PhD Defense of Blend MOHAMAD

Abstract:
Thin film technologies appear as reliable solutions for Nano electronics to go beyond bulk silicon technology limits, allowing lower power bias and thus energy harvesting. Indeed, Metal Oxide Semiconductors transistors (MOSFETs) with fully depleted substrate (FDSOI for « Fully Depleted Silicon On Insulator ») allow low static off-currents and variability improvement that enable the use of power supply biases lower than with bulk silicon, especially for SRAMs. From 14nm nodes, FDSOI generations are including SiGe P channel, high-k dielectric and metal gate. All these new process modules required for technology improvement also significantly increase the complexity of the MOS devices electrical analysis and meanwhile its correlation with technology. This PhD study propose different novel methodologies for automatic and statistical parameter extraction of advanced FDSOI MOS gate stack.
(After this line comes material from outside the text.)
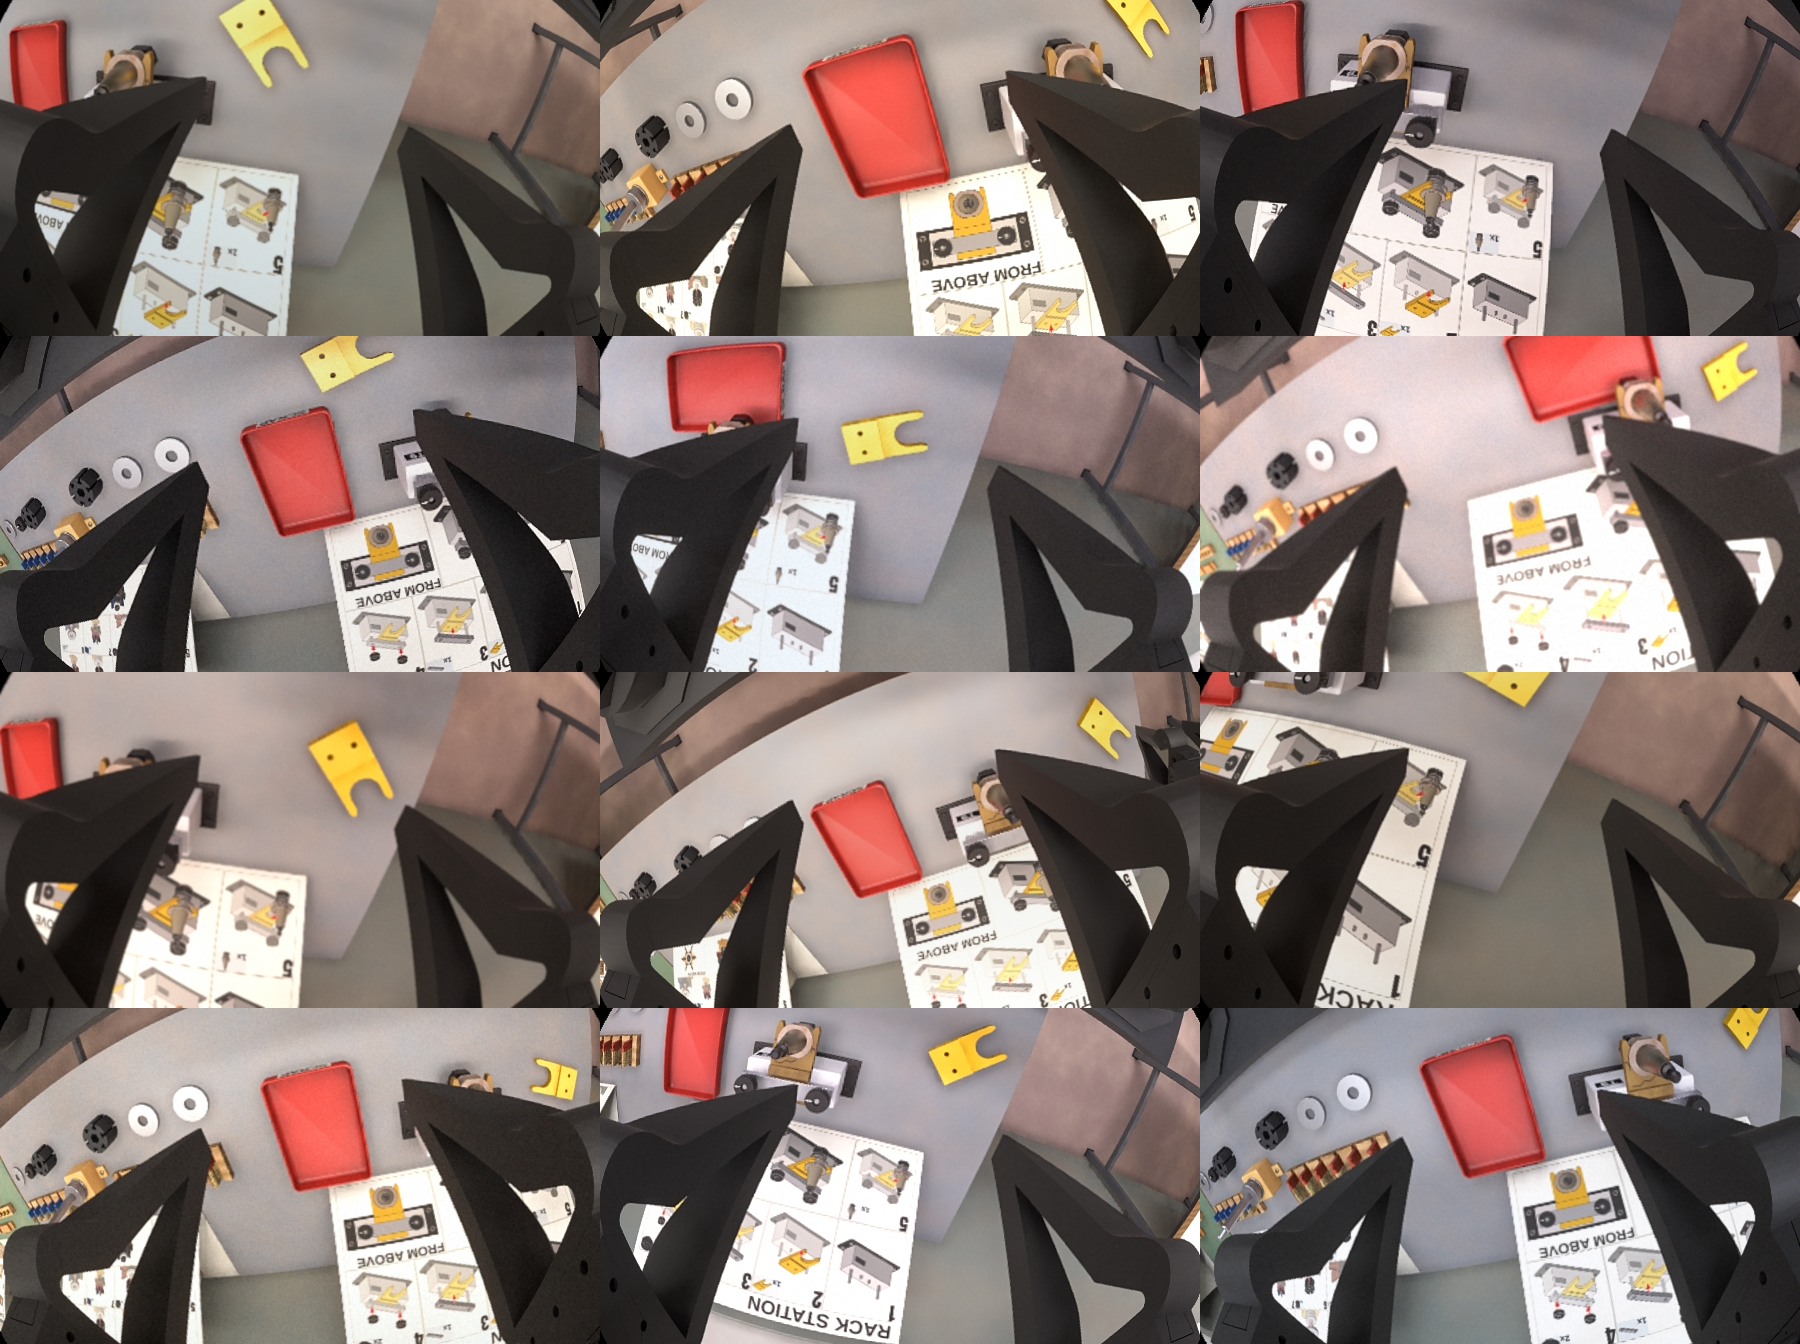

These methodologies are all based on capacitance versus voltage (C-V) characteristics, obtained for the capacitive coupling between metal gate, channel and back side.  With such C-V characteristics, reliable methodologies are proposed, leading to the extractions of the equivalent oxide thicknesses (EOT), the effective work function of the FDSOI metal gate (WFeff), but also other parameters such as channel and buried oxide thicknesses and an effective electron affinity of the substrate well  (Xeff) that includes all electrostatic effects in the buried oxide and at its interfaces. Moreover, quantum simulations are considered in order to validate the different methodologies. For experimental analysis, the study has considered coherence and complementarity of different test structures as well as the impact of back substrate polarization.